Yet now, these native assets are heading towards a slow death, turning every attempt to buy the dip into an exercise in futility.

What's sucking away liquidity and attention are yesterday's assets: US stocks, US bonds, gold, crude oil, indices......

Bidding Farewell to All Native Assets, Saying Hello to Traditional Ones

The protagonists on-chain have changed. Native assets are ignored, while tokenized traditional assets thrive.

Every bear market brings claims that "ETH is done for," "no one's buying altcoins anymore," or "DeFi is dead." But why does $2000 ETH feel more hopeless than $200 ETH from the past?

Because the criticism no longer stems from mere price cycles or narrative shifts between sectors, but from a migration of the industry's very function. The crypto industry is transitioning from a "new asset factory" to a "global asset conduit."

Stablecoins are the earliest and most successful example. The mass adoption of USDT and USDC is hardly crypto defeating the dollar; it's the crypto space finding a more efficient way for dollars to circulate on-chain.

Over the past decade, countless projects have claimed they'd "create a new monetary system." In the end, only stablecoins achieved widespread global use. Because apart from us degenerates, ordinary users aren't fixated on discovering a new world currency. They just want the dollar to move faster, cheaper, and with fewer time and geographical restrictions.

Looking back, this quietly predetermined the fate of crypto-native assets.

The blockchain capability that was ultimately validated at scale wasn't value storage, governance, or some fancy complex financial innovation. It was the initial peer-to-peer transfer and global settlement. Long live Satoshi Nakamoto.

Except for Bitcoin, the value storage function of other cryptocurrencies has been disproven. These assets are wildly volatile, have thin cash flows, ambiguous governance rights, and demand stems purely from speculation.

Going full circle, the market returns to the blockchain's foundational, humble functions: transfer, settlement, cross-border movement, collateral, and trading.

Altcoins? Not Even Worth a Dog's Time

The awkwardness of crypto-native assets—altcoins—also becomes clear in this logic.

When hot money flows in, we compare assets within the crypto bubble, pick one that looks promising, and go all in. We compare public chains by TPS, DeFi by TVL, memes by community hype. Everyone is swimming in the same narrative pool, none with much real-world anchoring. Every story has room for imagination. As long as it's packaged ambitiously enough, a new token can front-load a decade's worth of valuation.

But now, internal narratives are exhausted, and external wealth effects are everywhere. The charade can't continue.

On one side, real-world assets like US stocks, gold, and crude oil are placed on the same on-chain trading interface; on the other, AI is breaking into everyone's lives in a way that feels like science fiction becoming reality.

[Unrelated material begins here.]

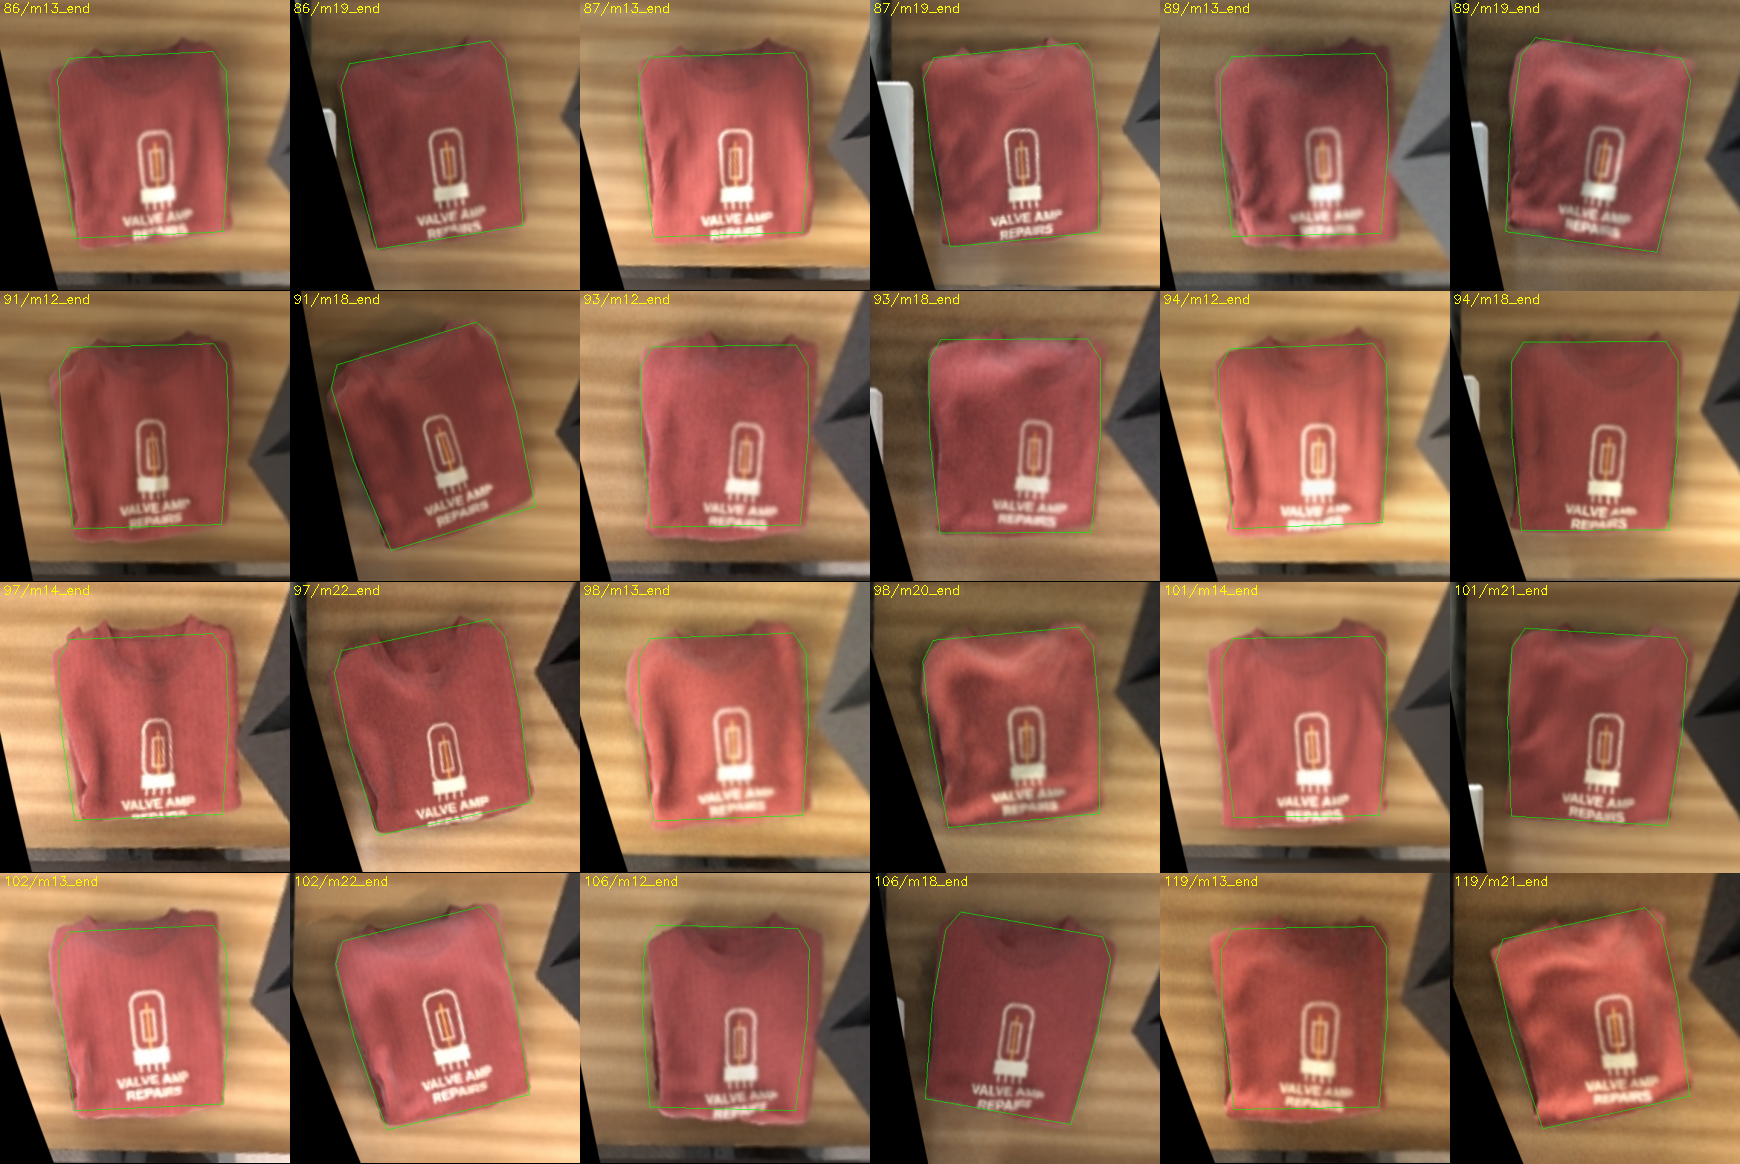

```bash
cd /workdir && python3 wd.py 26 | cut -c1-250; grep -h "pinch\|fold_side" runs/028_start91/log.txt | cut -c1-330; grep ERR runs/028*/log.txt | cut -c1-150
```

Crypto used to be the best at storytelling about the future, gaining valuation premiums through a sense of "futurism"—talking about new networks, new finance, new organizations, new production relations. But years later, the narratives remain in whitepapers, roadmaps, funding news, and token prices. Meanwhile, AI, beyond its powerful narrative, has already become a tool readily available on everyone's computers and phones.

An altcoin used to only need a better story than another altcoin. Now it must face two types of external competitors simultaneously: one is traditional assets with actual cash flows, underlying asset backing, and a global pricing system; the other is the new tech cycle of AI, which boasts both future narratives and tangible products.

On one side are shitcoins with no revenue, no demand, and no value capture; standing next to Nvidia, Micron, crude oil, and AI apps, they look downright pathetic.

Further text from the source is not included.